Подобно Шопенгауэру, Ницше — великолепный стилист: он блестящий классический филолог, который, однако, придает античности облик Диониса — не Аполлона.

А язык его сочинений и писем — это рафинированный даже в его грубостях немецкий литературный язык, чистый и прозрачный, как воды тогдашнего немецкого Рейна, реки, которая соответствовала своему имени.

Но, в противоположность здоровяку Шопенгауэру, презиравшему телесное начало в человеке, болезненный Ницше представляет себе и воспевает великое телесное здоровье. Впрочем, биологическая жизнь отнюдь не представляется ему высшей ступенью мировой эволюции — неорганическое, царство минералов, он считает куда более совершенным.

В своих настроениях он, влюбленный в античность, выглядит законным наследником немецкого романтизма, литературно-политического течения «бури и натиска». Но враг, с которым Ницше сражается, уже другой — это «великая поверхностность христианско-буржуазного мира».

В этом плане его можно сравнивать, скажем, с Марксом, которому тоже претили буржуазные идеалы и буржуазная ограниченность в любом виде.

Но для Ницше наука и научный подход (идеал философии и философствования для Маркса) — не более чем «промежуточная станция, где находят свое естественное облегчение и удовлетворение средние, более многогранные и более сложные существа: все те, кому деятельность не по нутру».

Не говоря уж о том, что Ницше решительно отвергает Марксов социалистически-коммунистический идеал, расценивая его как пропаганду всеобщей посредственности, ничтожного и незначительного, которое и без того широко распространяется в европейском обществе.
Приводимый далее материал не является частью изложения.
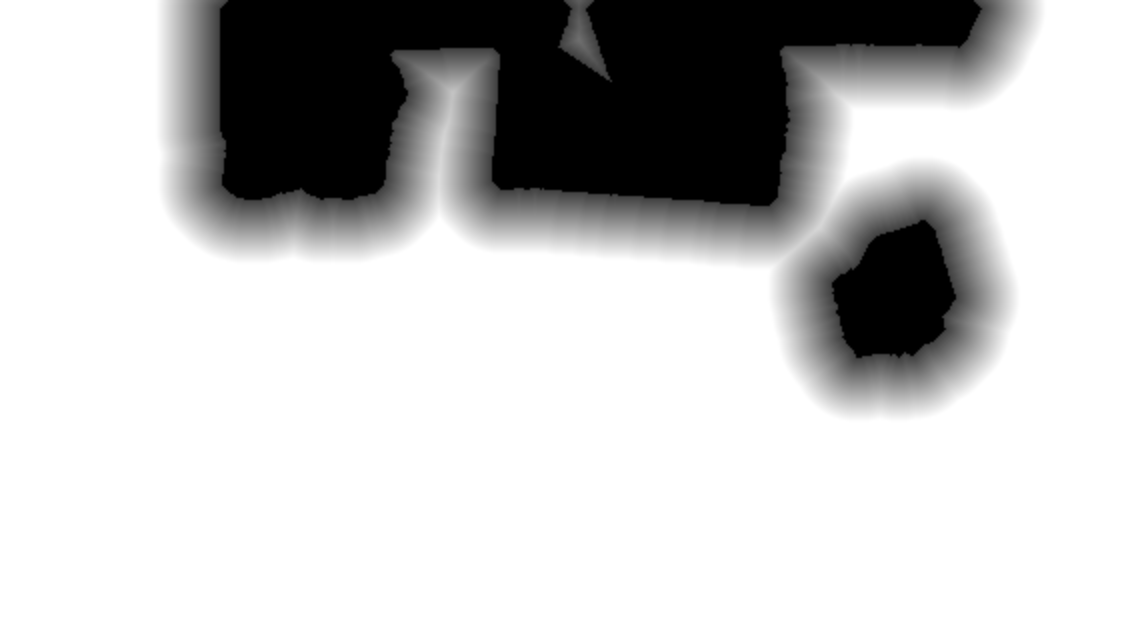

И здесь, может быть, мы соприкасаемся с важнейшим аспектом философии Ницше — с его этическим зарядом.

Это утверждение может показаться парадоксальным: разве не общим местом у критиков ницшеанства стало обвинение в пропаганде аморализма? Разве не опирались на его идеи германские фашисты, создавшие в Европе режим, в аморализме которого мало кто сомневается?

Наконец, разве не писал Ницше и сам: « Мораль — это зверинец; предпосылка ее — та, что железные прутья могут быть полезнее, чем свобода, даже для уже уловленных; другая ее предпосылка, что существуют укротители зверей, которые не останавливаются перед самыми ужасными средствами — которые умеют пользоваться раскаленным железом. … Чтобы иметь правильное представление о морали, мы должны поставить на ее место два зоологических понятия: приручение животного и разведение известного вида»?

И, тем не менее, ницшеанская критика морали — это прежде всего и главным образом этическая концепция, продолжающая эстафету критики традиционной философии; эстафету, на новом этапе которой критику Логоса сменяет (и дополняет) критика Этоса.

В самом деле, Ницше выступает против «христианско-моральной интерпретации мира», в основе которой (как он совершенно справедливо считает) лежит «греко-христианская метафизика». В ее истоках сущность (смысл), благо и красота представали как нерушимое триединство.

Для Сократа вопрос о смысле сущего означал одновременно и вопрос, является ли сущее благим; в высшем сущем истина воплощена совершенным образом.

Бог есть истина! Это значит, что только сущее, которое есть все и никогда не превращается в Ничто, гарантирует наше человеческое бытие от погружения в ничтожность. В терминах христианских: Бог живой, и все мы живы его силою.